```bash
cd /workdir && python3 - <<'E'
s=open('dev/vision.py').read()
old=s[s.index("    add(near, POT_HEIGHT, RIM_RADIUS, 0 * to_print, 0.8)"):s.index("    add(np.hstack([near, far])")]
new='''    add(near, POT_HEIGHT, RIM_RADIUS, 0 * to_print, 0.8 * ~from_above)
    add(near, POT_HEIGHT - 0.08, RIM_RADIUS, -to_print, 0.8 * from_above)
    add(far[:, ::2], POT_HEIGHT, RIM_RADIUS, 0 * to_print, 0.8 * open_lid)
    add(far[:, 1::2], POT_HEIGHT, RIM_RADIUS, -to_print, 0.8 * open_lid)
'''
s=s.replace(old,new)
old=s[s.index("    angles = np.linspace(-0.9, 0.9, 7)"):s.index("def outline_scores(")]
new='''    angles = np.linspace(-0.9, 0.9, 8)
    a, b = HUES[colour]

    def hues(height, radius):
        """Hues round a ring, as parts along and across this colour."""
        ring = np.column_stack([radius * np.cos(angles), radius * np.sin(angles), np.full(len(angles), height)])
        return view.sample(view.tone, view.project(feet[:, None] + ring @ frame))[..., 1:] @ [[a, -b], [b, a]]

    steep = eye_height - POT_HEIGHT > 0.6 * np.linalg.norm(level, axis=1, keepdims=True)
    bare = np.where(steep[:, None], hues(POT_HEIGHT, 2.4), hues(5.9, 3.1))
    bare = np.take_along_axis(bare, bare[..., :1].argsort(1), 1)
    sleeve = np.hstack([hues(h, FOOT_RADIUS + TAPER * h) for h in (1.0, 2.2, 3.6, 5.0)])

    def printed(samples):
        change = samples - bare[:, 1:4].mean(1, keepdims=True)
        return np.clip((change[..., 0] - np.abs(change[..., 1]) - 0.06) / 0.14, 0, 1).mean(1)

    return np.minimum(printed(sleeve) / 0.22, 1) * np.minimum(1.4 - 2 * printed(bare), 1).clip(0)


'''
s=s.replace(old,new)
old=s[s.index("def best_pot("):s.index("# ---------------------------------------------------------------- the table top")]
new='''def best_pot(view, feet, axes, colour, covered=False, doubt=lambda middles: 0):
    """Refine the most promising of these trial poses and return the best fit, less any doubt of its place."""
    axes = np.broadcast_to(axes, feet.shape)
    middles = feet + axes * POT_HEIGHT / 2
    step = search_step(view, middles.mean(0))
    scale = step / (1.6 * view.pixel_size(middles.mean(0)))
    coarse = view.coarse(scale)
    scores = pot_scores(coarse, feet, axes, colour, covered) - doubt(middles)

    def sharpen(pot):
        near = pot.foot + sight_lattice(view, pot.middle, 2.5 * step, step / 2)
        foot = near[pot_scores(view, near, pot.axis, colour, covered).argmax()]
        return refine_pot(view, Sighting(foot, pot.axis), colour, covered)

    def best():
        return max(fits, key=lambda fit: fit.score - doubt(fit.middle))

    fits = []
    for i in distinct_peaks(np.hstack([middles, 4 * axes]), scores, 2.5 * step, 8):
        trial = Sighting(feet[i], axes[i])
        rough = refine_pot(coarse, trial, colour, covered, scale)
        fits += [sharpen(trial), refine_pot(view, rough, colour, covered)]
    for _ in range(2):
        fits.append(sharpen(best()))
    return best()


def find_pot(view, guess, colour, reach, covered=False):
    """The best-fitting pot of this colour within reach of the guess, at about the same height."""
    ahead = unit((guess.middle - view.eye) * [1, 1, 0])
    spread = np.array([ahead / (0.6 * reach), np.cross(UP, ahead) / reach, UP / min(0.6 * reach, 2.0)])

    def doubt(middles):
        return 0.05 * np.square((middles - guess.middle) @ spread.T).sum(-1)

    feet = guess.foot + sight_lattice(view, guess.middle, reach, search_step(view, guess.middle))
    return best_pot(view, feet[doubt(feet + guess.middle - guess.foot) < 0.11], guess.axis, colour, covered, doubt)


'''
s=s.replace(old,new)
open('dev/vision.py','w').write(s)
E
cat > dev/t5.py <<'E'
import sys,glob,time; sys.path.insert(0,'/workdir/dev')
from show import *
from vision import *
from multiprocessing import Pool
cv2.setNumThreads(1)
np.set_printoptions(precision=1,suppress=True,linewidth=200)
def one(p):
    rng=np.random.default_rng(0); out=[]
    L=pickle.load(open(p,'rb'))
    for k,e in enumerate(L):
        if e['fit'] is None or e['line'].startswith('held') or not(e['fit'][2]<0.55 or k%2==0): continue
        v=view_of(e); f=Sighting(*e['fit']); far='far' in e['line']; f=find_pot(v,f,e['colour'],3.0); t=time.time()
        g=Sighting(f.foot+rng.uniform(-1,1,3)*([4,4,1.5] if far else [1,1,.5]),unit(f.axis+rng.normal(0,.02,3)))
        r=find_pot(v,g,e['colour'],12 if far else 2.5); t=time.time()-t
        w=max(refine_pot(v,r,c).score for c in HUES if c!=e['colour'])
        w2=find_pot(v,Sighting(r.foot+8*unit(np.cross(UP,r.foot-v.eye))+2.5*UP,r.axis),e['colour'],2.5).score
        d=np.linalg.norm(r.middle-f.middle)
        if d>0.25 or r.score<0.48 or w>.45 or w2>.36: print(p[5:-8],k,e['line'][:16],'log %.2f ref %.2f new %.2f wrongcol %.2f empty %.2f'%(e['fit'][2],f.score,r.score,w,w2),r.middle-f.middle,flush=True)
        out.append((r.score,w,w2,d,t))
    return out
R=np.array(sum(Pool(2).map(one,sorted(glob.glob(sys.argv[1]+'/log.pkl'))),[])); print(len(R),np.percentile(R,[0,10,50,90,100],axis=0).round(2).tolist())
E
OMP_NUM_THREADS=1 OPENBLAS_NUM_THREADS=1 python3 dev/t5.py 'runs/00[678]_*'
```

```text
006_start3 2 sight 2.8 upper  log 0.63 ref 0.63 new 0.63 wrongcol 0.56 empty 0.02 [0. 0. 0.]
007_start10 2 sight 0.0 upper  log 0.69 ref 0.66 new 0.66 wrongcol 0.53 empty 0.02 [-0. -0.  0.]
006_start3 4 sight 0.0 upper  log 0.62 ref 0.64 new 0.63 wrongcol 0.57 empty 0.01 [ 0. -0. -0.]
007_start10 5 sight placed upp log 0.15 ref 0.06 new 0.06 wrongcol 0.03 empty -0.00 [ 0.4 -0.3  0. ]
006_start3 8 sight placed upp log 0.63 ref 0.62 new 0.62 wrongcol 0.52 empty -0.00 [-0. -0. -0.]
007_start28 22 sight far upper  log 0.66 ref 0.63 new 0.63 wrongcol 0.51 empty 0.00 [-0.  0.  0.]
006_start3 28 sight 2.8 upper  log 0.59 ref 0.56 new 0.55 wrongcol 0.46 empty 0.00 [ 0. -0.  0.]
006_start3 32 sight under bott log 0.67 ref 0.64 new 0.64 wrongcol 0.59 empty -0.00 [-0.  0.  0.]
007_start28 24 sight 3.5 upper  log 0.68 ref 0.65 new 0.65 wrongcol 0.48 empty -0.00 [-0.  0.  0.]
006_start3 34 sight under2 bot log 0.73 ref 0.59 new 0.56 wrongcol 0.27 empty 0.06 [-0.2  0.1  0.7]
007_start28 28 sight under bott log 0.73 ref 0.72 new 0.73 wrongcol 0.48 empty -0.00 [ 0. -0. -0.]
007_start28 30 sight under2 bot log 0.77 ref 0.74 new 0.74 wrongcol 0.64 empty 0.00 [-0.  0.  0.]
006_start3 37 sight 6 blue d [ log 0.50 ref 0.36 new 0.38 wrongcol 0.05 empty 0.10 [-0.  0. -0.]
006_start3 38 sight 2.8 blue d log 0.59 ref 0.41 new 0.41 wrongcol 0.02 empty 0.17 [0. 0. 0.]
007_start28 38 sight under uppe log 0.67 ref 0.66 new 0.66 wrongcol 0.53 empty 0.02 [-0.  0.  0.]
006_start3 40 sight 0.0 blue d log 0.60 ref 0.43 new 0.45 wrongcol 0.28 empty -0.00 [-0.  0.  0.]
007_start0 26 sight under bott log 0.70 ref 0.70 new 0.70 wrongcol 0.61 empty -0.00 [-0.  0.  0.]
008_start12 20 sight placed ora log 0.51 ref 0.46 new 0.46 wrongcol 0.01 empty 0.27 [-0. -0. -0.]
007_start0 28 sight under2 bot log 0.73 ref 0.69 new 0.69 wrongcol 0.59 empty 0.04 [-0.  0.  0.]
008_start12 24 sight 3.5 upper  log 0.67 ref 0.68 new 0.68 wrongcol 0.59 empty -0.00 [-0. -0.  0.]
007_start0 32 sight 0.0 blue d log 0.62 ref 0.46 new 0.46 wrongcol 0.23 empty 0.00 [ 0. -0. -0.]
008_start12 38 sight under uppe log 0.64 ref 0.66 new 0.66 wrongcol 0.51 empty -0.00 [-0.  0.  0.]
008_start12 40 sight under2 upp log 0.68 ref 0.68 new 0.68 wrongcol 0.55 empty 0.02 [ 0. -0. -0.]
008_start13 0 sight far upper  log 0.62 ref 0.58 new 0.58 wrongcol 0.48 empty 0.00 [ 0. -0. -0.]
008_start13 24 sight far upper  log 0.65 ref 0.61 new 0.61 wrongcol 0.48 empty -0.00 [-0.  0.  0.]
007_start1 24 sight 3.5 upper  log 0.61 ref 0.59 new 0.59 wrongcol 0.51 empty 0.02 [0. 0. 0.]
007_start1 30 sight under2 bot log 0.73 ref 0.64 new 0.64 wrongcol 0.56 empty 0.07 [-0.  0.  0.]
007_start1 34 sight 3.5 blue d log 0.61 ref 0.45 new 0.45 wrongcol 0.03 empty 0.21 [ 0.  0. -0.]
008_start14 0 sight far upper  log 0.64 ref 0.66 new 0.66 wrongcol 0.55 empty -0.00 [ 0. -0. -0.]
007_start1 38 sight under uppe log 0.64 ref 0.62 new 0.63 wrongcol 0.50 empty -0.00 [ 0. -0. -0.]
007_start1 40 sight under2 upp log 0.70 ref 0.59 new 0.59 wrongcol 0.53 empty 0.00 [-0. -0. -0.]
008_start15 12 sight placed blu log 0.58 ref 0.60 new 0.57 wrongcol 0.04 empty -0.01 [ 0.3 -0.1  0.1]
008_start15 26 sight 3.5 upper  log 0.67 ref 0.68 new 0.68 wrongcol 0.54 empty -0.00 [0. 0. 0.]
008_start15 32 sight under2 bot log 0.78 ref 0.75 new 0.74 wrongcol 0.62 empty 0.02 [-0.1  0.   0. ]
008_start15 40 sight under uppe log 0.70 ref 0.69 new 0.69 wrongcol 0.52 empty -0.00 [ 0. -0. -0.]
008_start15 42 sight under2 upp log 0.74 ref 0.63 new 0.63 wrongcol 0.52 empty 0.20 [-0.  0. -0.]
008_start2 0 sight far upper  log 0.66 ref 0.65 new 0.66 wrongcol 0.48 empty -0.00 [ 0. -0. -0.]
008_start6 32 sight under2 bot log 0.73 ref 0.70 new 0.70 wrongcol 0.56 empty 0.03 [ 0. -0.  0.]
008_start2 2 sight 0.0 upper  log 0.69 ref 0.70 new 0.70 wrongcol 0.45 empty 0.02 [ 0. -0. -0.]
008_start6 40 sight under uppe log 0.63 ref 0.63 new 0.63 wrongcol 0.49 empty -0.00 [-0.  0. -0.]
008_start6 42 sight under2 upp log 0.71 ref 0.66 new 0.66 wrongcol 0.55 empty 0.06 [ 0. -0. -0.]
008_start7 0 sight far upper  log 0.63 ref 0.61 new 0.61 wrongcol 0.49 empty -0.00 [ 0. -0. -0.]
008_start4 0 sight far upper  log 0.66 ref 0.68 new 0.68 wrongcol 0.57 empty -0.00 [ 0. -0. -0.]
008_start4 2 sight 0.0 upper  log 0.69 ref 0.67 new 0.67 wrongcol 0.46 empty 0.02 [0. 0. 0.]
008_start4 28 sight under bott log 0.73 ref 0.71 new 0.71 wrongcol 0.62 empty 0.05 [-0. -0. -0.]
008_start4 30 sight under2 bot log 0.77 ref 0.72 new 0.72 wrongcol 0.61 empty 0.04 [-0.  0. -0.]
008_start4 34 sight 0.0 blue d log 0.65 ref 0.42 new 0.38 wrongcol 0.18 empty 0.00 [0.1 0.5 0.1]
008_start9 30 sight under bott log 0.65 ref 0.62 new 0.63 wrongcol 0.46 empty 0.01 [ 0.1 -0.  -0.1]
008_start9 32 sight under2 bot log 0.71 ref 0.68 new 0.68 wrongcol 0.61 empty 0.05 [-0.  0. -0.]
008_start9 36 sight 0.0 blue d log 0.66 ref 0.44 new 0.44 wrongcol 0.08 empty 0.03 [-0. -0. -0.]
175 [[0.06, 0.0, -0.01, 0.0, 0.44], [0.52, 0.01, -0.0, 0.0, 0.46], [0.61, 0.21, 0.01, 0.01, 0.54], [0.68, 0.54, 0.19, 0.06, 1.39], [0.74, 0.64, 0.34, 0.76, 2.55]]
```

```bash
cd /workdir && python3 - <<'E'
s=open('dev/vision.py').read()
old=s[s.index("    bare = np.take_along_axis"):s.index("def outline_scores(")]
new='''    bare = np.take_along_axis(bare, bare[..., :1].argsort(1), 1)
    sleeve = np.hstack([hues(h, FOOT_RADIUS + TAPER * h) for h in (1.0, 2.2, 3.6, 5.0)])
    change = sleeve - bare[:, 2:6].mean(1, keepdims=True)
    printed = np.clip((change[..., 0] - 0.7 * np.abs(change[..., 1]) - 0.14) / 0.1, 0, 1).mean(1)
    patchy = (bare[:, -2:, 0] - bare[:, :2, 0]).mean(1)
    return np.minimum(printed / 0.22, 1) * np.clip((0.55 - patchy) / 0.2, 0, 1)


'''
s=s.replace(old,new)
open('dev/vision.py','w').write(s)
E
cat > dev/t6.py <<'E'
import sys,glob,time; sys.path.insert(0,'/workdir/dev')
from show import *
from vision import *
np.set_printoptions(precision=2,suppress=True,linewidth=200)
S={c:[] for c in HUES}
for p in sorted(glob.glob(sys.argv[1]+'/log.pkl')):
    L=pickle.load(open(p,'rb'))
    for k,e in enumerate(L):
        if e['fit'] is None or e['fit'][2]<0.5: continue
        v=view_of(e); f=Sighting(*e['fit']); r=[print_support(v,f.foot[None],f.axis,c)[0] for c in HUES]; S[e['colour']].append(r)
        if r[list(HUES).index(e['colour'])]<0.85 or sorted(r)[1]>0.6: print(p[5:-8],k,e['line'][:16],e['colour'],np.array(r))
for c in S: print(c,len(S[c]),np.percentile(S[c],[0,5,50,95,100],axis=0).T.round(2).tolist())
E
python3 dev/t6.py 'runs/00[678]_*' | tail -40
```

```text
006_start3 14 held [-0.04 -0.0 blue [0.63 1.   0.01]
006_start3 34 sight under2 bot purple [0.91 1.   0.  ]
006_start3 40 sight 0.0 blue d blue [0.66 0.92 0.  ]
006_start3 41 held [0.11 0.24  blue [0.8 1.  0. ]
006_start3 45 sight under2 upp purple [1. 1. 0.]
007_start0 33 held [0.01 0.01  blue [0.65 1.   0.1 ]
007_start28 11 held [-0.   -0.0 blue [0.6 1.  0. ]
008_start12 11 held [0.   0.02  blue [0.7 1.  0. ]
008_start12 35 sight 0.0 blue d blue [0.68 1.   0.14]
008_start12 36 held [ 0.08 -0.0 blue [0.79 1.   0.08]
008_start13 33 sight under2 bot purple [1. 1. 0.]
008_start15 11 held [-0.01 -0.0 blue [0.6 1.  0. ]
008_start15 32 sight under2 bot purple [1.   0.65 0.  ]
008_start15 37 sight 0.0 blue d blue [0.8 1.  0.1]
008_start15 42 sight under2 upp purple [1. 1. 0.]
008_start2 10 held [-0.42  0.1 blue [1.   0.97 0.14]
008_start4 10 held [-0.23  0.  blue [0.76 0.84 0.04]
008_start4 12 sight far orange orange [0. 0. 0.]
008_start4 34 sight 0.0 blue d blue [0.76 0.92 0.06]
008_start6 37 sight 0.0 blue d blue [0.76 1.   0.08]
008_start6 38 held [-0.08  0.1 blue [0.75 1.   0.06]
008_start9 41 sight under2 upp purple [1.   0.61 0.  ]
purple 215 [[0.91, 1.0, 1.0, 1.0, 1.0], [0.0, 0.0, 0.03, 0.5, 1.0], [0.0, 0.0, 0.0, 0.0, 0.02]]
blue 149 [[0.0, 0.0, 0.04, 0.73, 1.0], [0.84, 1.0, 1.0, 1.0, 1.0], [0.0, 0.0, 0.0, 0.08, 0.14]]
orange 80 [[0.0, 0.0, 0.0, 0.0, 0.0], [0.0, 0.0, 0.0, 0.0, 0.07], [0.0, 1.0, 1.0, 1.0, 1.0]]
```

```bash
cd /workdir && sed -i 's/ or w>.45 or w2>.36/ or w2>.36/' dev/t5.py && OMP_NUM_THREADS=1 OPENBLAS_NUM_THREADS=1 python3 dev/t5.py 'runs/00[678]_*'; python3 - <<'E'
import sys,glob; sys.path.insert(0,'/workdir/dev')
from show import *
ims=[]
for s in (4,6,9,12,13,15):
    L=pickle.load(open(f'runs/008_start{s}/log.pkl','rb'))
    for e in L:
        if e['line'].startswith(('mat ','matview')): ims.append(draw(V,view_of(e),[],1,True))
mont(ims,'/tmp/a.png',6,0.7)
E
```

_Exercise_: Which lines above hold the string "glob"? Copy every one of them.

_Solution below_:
import sys,glob,time; sys.path.insert(0,'/workdir/dev')
R=np.array(sum(Pool(2).map(one,sorted(glob.glob(sys.argv[1]+'/log.pkl'))),[])); print(len(R),np.percentile(R,[0,10,50,90,100],axis=0).round(2).tolist())
import sys,glob,time; sys.path.insert(0,'/workdir/dev')
for p in sorted(glob.glob(sys.argv[1]+'/log.pkl')):
import sys,glob; sys.path.insert(0,'/workdir/dev')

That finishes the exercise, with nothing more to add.